Rapper Kanye West re-evaluates touchy word

by Amarra Ghani – Campus Voice Editor – aghani@unca.edu

There are those who utilize Twitter to get through revolutions and Internet bans in third world countries, and then there are those who utilize Twitter to play the modern day Plato.

On Sept. 2, Kanye West, infamously known for always speaking his mind, pondered one controversial term unfortunately associated with today’s rap music – bitch.

In an open Twitter discussion, West asked his 8 million  followers to help him explore the degrading word usually used to describe women.

West reflected on a term that created the hype of rap music for quite some time in the following tweets:

“I usually never tweet questions but I struggle with this so here goes…is the word bitch acceptable?”

One would think the obvious answer is no, hell no, but he went on to question:

“Is it acceptable for a man to call a woman a bitch even if it’s endearing?”

Usually skeptical of anyone who does not agree with West’s ideas, he continued his Twitter revelation:

“Is it okay to use bitch as long as you put BAD in front of it? Like you a BAD bitch. I will admit that I sometimes go back and omit cursing from my records. I like to use profanity as a tool not a crutch.”

Since West denounced the word bitch, many of his minions have decided the word may actually have a negative connotation to it – shocker.

There was no sigh of relief from women across the world. While West may believe women should applaud his new discovery, here is food for thought: someone who is not a woman should not have the ability to create a right or wrong sense of the word bitch.

A man’s judgment of feminine products best used during a female’s menstrual cycle would be ridiculous to ask, so why would a man have the liberty to define the word bitch and its connotations be any different? A man cannot create the atmosphere that surrounds the word when it is associated with a “her” not “him.”

Calling yourself a “bad bitch” for empowerment may be permissible with you and your girlfriends, but once you let it off the leash you cannot have double standards as to who is allowed to use it. The same goes for historically derogatory words, such as the n-word.

West also tweeted:

“Do we love this word (bitch) as we love the word NI**GA in an endearing way? Correction, here’s the age old question, would we refer to our mothers as bitches. Would we call out fathers ni**ers or better yet ni**AS? If ni**a is such a positive word, why do we feel so uncomfortable for white people to say it, even with a hall pass? ….perhaps the word BITCH and NI**GA are now either positive or negative. They are just potent and it depends on how (they) are used and by whom? #FREETHOUGHT”

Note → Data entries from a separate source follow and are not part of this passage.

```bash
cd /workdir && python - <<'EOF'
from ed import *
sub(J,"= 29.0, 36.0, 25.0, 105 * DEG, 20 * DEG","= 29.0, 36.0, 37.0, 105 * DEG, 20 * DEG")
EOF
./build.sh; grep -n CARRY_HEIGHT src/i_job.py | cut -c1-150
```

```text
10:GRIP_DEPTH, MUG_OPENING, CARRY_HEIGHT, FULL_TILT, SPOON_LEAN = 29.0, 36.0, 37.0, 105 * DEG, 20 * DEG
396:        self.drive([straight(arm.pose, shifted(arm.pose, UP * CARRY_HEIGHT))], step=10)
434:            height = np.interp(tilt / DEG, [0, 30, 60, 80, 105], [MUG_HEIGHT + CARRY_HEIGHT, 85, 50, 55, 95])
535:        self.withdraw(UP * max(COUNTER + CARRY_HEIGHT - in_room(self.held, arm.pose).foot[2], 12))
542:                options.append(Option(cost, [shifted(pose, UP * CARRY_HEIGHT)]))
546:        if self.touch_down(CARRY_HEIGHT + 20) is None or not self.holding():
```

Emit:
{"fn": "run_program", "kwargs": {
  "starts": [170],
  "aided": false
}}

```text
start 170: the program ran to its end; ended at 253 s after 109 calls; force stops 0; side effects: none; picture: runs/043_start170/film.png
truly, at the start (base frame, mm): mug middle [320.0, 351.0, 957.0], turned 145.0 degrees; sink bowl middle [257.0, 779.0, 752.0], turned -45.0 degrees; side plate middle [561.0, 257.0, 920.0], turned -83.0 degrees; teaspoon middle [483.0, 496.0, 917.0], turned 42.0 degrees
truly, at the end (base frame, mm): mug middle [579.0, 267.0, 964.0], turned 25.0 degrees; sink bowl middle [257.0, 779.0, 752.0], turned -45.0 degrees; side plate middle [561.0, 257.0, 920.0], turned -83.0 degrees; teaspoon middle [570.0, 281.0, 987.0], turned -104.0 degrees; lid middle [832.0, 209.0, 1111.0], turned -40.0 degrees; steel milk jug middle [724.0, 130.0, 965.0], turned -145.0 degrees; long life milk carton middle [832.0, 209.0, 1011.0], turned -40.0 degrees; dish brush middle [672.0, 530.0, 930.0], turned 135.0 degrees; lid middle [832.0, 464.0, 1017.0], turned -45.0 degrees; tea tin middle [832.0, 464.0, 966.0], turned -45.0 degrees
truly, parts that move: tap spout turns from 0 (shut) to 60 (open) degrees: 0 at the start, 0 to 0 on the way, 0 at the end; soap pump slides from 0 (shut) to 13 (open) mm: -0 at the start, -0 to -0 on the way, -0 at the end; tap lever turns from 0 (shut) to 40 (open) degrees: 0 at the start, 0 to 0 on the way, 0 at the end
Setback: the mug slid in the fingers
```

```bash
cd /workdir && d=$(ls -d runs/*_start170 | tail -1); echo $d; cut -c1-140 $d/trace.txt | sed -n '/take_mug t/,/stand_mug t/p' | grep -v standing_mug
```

Although West’s point may have a sliver of validity, it still does not justify his past lyric endeavors.

Have women lost their sense of respect and have we just accepted that the word just does not have the same meaning anymore? Why is it when a man we do not know calls us a bitch it is harmful? At the end, there is no differentiation.

If you say a word that only benefits you in one certain context and it fails to match in another context, then the word and meaning is faulty. A word should be universal; it can not just be used at your leisure.

West continued his twit-a-thon:

“What if there is no profanity…what If we decided to legalize profanity in a sense? In France they play songs with cursing on the radio. I was recently questioned about the use of the word BITCH in my music and initially was offended by anyone questioning anything in my music,” he wrote.

“Steve Wonder never had to use the word to get his point across. I’m not tweeting to say what we need and what we don’t….I just want to think about loud with you guys today…#THEWORDBITCH”

West had not come to a sincere conclusion, probably because his new album “Mercy” has many  other words he should probably ponder before spurting out in his music.

If West claims he does not use profanity as a clutch, then why do his lyrics start and finish with so many misogynistic words and phrases?

West does not care what others have to say about his work, but through his 20 tweet dissertation, he revealed something even the egotistical rapper thought he needed to hear.